A screenshot from the trailer for "Fat Ham" shows people celebrating at a barbecue.
Wilma Theater
/
YouTube
A screenshot from the trailer for "Fat Ham" shows people celebrating at a barbecue.

James Ijames knew that the Pulitzer Prizes would be announced on May 9, but he didn’t check to see if he won. Instead, he busied himself in his office at Villanova University, catching up on work that he hadn’t yet completed for the semester.

Then his phone started buzzing.

“And it was a co-worker of mine calling to say, ‘Hey, you won this really big prize,’” he said. “And I called my mom and my aunt and my uncles and my grandmother. And then it was just like everywhere. It was so fast.”

Ijames, 41, a native of Bessemer City, won the 2022 Pulitzer Prize for drama for his play "Fat Ham," an interpretation of "Hamlet" that is set at a North Carolina barbecue.

“So, in the original play, in Shakespeare’s 'Hamlet,' the ghost of Hamlet’s father comes in and says, your uncle killed me. So, I want you to seek revenge for me,” he said.

"Fat Ham" presents the same sort of scenario: “The father has passed recently, and the uncle is now sort of like in the house. My Hamlet, his name is Juicy, is trying to get to the bottom of it and decide whether or not he wants to go through it or not.”

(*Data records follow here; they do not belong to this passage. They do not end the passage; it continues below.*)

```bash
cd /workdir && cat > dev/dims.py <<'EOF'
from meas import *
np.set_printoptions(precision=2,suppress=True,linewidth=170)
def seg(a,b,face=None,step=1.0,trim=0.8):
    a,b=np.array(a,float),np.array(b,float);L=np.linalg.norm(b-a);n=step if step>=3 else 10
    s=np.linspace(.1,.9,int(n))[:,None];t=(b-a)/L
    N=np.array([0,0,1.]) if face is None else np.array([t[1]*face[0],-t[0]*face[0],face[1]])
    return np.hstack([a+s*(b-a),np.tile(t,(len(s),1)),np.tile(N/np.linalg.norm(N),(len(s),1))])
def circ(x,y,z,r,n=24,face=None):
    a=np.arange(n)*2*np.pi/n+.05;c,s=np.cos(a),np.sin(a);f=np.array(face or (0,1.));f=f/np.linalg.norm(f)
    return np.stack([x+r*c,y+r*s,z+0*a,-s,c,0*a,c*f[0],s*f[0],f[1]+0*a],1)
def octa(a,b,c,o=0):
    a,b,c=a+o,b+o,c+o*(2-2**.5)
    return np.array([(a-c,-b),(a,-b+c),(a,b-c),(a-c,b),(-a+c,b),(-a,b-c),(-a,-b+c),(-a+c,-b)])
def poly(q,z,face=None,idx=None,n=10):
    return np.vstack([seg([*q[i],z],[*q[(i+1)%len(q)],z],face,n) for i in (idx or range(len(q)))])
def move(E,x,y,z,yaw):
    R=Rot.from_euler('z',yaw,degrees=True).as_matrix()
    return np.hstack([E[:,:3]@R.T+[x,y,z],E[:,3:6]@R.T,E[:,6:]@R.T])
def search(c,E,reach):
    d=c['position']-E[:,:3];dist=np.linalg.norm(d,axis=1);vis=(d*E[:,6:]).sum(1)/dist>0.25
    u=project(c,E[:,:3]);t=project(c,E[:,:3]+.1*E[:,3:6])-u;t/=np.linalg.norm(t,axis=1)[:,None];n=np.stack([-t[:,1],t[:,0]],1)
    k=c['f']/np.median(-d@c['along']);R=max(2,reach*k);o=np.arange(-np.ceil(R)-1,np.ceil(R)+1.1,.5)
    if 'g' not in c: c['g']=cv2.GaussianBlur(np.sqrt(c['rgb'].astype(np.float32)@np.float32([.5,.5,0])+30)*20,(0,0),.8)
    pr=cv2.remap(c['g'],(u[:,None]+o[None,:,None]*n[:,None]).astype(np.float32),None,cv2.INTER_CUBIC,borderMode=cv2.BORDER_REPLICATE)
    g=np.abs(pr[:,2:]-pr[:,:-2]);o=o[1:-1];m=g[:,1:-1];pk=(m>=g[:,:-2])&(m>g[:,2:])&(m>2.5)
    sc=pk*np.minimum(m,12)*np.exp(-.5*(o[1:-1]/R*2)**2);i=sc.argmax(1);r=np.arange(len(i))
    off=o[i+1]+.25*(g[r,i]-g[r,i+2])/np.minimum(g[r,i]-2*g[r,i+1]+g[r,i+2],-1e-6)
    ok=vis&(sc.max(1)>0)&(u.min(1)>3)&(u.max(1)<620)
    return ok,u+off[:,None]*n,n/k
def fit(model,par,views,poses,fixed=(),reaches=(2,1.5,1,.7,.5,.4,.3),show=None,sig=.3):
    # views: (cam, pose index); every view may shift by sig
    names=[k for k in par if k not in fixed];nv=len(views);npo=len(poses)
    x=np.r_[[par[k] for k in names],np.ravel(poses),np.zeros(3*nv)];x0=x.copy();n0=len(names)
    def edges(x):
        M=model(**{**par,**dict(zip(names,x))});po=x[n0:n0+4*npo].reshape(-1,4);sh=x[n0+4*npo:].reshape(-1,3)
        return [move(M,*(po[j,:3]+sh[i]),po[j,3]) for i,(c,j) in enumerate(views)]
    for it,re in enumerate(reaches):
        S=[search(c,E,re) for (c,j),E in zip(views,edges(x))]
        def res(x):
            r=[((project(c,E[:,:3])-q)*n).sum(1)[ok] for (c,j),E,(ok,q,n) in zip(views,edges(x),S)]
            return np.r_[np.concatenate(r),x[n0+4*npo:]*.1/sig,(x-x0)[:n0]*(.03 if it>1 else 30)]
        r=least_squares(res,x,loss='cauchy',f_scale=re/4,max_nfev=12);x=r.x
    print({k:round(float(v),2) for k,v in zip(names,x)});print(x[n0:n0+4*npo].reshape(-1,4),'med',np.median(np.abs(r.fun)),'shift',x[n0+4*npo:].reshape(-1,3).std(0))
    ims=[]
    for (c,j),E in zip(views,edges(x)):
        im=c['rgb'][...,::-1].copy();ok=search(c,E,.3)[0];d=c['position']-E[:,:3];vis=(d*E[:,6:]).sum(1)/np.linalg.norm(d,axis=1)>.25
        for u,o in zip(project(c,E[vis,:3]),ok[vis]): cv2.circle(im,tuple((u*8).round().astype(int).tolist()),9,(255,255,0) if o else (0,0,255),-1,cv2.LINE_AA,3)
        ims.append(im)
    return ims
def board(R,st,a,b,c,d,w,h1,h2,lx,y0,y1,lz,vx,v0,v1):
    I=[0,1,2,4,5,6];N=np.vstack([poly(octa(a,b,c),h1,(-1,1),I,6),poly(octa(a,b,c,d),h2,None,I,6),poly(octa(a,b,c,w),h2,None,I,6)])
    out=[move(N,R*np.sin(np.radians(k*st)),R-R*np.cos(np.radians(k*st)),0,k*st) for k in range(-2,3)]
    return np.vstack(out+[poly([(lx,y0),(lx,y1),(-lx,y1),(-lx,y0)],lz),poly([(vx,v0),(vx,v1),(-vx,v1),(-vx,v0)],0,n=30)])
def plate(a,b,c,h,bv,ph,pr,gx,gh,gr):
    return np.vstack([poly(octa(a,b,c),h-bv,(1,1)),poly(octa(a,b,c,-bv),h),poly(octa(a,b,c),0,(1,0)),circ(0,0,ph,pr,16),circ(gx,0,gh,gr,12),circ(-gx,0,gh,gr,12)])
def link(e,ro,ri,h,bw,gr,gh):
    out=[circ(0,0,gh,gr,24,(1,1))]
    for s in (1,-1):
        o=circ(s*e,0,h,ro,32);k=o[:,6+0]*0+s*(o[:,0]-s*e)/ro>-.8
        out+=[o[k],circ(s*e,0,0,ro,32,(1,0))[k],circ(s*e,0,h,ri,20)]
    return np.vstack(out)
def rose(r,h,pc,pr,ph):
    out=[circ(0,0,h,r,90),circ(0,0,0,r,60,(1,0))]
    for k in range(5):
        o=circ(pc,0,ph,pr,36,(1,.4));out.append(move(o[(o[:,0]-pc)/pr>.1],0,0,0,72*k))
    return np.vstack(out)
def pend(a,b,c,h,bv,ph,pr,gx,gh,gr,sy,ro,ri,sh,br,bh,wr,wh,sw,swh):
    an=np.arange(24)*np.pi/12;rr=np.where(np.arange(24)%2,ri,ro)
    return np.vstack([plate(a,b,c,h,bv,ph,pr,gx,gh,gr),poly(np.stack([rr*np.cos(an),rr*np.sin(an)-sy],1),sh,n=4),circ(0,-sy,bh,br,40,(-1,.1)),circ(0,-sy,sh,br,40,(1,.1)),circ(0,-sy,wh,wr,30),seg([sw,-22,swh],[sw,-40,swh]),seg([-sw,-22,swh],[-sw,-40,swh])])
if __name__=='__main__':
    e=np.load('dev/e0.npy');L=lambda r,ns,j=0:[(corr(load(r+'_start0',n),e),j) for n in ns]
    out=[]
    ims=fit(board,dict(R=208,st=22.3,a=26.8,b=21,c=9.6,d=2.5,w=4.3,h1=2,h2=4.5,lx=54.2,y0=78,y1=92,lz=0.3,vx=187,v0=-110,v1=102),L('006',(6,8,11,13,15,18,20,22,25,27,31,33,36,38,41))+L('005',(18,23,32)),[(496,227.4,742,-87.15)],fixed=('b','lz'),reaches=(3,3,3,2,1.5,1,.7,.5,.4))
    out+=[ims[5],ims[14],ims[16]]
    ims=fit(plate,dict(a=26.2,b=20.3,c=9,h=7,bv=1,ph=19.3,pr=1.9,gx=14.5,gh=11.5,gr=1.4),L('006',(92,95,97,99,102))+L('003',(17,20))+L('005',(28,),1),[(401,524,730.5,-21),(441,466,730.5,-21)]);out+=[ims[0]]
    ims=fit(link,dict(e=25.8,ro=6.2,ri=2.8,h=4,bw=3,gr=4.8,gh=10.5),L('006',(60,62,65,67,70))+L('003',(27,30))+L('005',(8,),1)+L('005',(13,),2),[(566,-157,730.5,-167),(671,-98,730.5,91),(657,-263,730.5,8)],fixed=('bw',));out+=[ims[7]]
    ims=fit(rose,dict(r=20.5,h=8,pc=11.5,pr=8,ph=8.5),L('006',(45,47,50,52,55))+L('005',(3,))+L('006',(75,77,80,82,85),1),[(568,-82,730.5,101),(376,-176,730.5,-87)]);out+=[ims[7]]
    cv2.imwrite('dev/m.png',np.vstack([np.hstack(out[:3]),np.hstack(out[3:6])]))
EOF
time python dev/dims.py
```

Ijames graduated from Hunter Huss High School in 1999. He went on to receive a bachelor of arts in drama from Morehouse College in Atlanta, and then a master of fine arts in acting from Temple University in Philadelphia.

He said that his time growing up in Bessemer City has had a significant influence on his work as a playwright.

“It had a big influence, and I come from a really big family, you know, everyone talking at the same time, so I was sort of always surrounded by a lot of exciting stories,” he said. “In the South, when we talk to each other, there’s just like a music in the way that we speak. So that’s always in everything that I write. Even when I’m not writing about the South, I can’t really get away from it.”

However, "Fat Ham" is the first play Ijames has written that is set in the South.

He said that while the play is comedic, he wanted to make sure he represented where he comes from “with love and appreciation, because sometimes, we get to be the butt of jokes. … It’s a funny play, but it’s not making fun of the people.”

As far what he’s working on now, Ijames just finished a commission for the Manhattan Theater Club, and he’s also working as a writer for a musical.

Going forward, he said he wants to continue writing and teaching. During the pandemic, he started to do a bit of TV writing, and he hopes to do more of that in the future.

He also would like to at some point take a break. He says he went right back to work after learning he had won the Pulitzer Prize, something that is typical for him.

“I’ve been like going, going going since college, so I’m also looking forward to maybe like resting a little bit, not feeling like I have to fill every corner of my year with work,” he said. “I haven’t really had a chance to celebrate it. And I should celebrate it.”

He said that he feels the win is a chance for him to make the people who helped raise him proud.

“I think for me, it’s you know, it’s a prize that is given from writers to writers. The people who were picking that prize were not all people who wrote plays. There were people who made news journalism and people who write novels and poetry,” he said. “There is something about being honored by the whole writing community that feels really special. Like talking to (The Gazette) and knowing that this will in the newspaper of my home, I was really touched by that, because I love where I come from, and I get to come home a good bit, but I miss it.”